As I said earlier, Ford PR has been working overtime on pumping up Jim Farley’s image for well over a year now. It has been a charm offensive - or should it be smarm offensive - that has known no bounds. In fact, reading some of these stories, the uninformed might think that Farley walks on water, possesses the riveting intellect that occupies a space in the stratosphere beyond mere mortals, has never put a wheel wrong in his entire career, and is now solidly in the discussion to replace Jim Hackett when "Professor Moon Beam" wanders off into the sunset. These pieces were designed to portray a wonderfully benign Farley, an executive whose rise has no perceptible limit, and whose enduring warmth is something that people crave to bask in. This latest "humanization" campaign of Farley is unmitigated bullshit - and it has nothing to do with the "real" Jim Farley - the one hordes of people at Ford have grown to loathe with a seething level of disgust that is palpable. 

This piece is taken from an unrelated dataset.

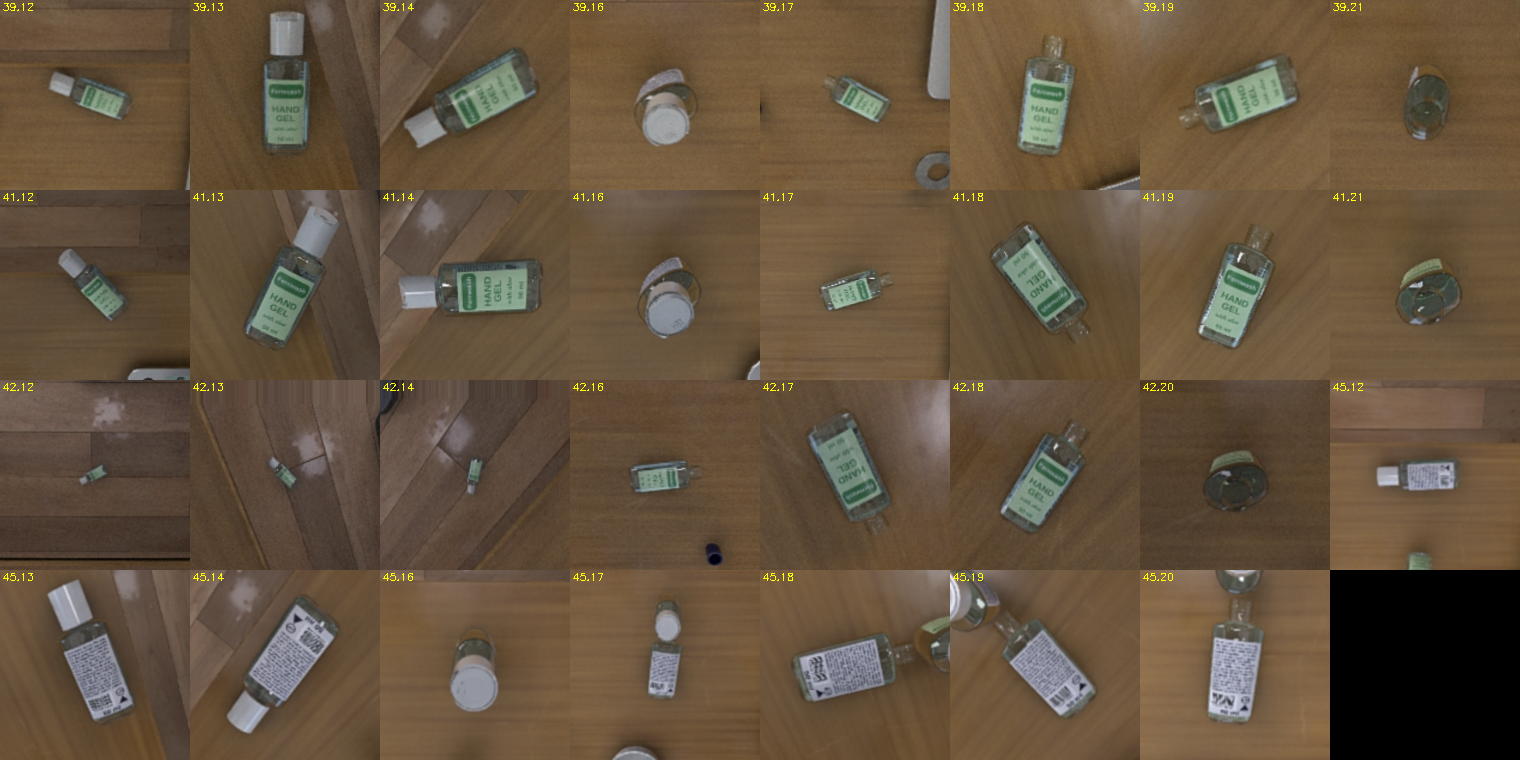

This announcement from Ford makes me fear for the very future of the company. In fact, the company has embarked on a Highway to Hell. I think Ford has five years – tops – to make it. And I am not optimistic. At that juncture the family could very well be forced to make a deal to sell the company, or have their share significantly reduced in some sort of orchestrated takeover. That’s how dire I view this situation to be.

Because when everything is factored in, Jim Farley is simply the wrong person, at the wrong time, at the wrong car company.

And that’s the High-Octane Truth for this week.